WASHINGTON, D.C.— Today, Senator Tom Harkin (D-IA), Chairman of the Senate Health, Education, Labor, and Pensions (HELP) Committee, delivered the following statement at the HELP Committee hearing on two Equal Employment Opportunity Commission (EEOC) nominees. The EEOC nominees include P. David Lopez, nominated to serve as General Counsel, and Charlotte Burrows, nominated to serve as a Member of the EEOC.
Harkin praised the nominees, urging swift approval and emphasizing the important role the EEOC plays in promoting equality of opportunity in the workplace and enforcing federal laws prohibiting employment discrimination.
*Chairman Harkin’s Statement As Prepared for Delivery.*
“Throughout my career I have been guided by the vision of an America that is compassionate, just, and inclusive — a society where the government provides a ladder – or sometimes a ramp – that will give all people equal access to the American dream. But that ladder cannot function properly if there are barriers of discrimination that unfairly limit opportunities for some Americans to fully participate in the social, political, and economic life of this nation.
“Over the last 45 years, we have made great strides towards eliminating discrimination in the workplace. The Civil Rights Act of 1964 prohibited discrimination on the basis of race, sex, national origin and religion. The Age Discrimination in Employment Act, in 1967, prohibited discrimination on the basis of age. The Americans with Disabilities Act, in 1990, and the ADA Amendments Act, in 2008, prohibited discrimination on the basis of disability.
“These important guarantees, however, are only as strong as the agency charged with enforcing them, the EEOC. The EEOC’s mission is simple – to promote equality of opportunity in the workplace and enforce federal laws prohibiting employment discrimination.
“While much progress has been made in recent decades, discrimination in the workplace continues to be all too common. Too many employment decisions are based on insidious stereotypes and prejudices rather than an employee’s talent, ability, and qualifications. Too many hardworking Americans face the harsh reality of getting a pink slip or not being hired at all because of race, sex, national origin, religion, age, disability or some other irrelevant factor.
“The problem is especially pronounced for individuals with disabilities. Less than 30 percent of working-age Americans with disabilities participate in the workforce, and households with an adult member with a disability earn 38.4 percent less than households without an adult member with a disability. These facts make it clear that people with disabilities are still encountering roadblocks, and that the ADA’s goal of economic self-sufficiency has not yet been achieved.
“While I am optimistic that our amendments to the Rehabilitation Act – contained within the Workforce Innovation and Opportunity Act of 2014 – will help us make us make progress in the future, the EEOC will always have an important role to play in combating discrimination and supporting employment opportunities, both for individuals with disabilities and all Americans
“Unfortunately, today’s EEOC faces enormous challenges.

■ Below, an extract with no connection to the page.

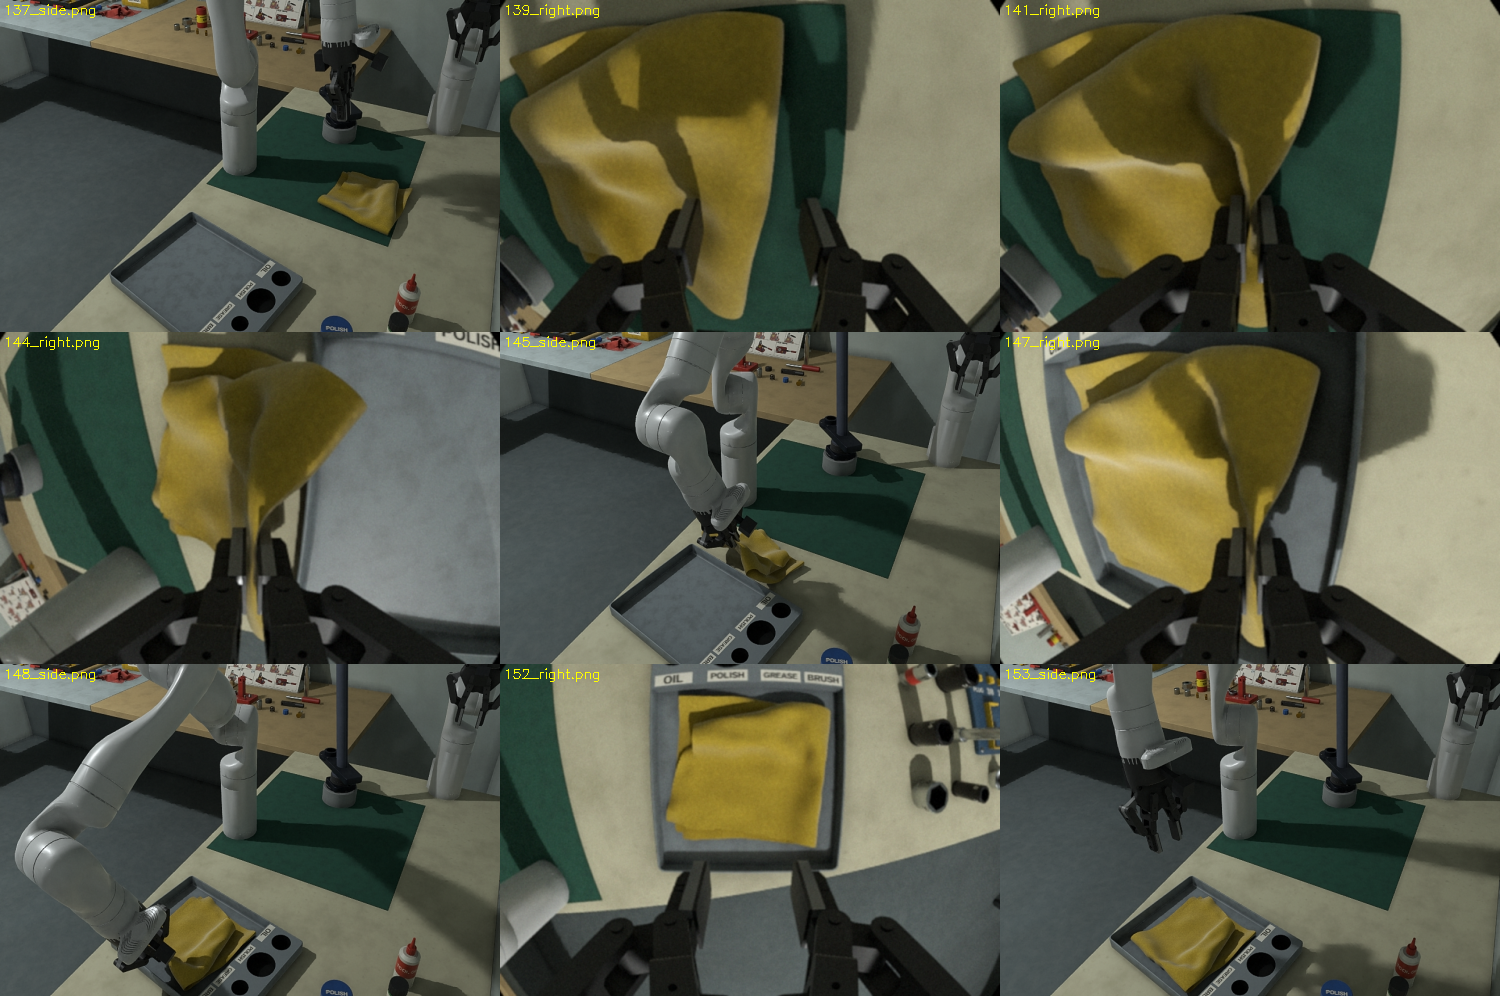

The agency has a substantial backlog of almost 71,000 cases. And it takes an average of 267 days to process a discrimination claim. All too often justice delayed is justice denied.
“American workers deserve better, especially in these times of economic turmoil, when discrimination often increases and workers who are victims of discrimination face even greater challenges. Now more than ever, we need strong leadership at the EEOC. The nominees are both extremely well-qualified and have a commitment to public service. They possess the extraordinary skills and experience that will help them advance the EEOC’s mission and ensure proper enforcement of some of our most important laws.
“I look forward to working with Senator Alexander to move these nominees quickly so they can get to work ensuring fairness and equal opportunity for every American worker.”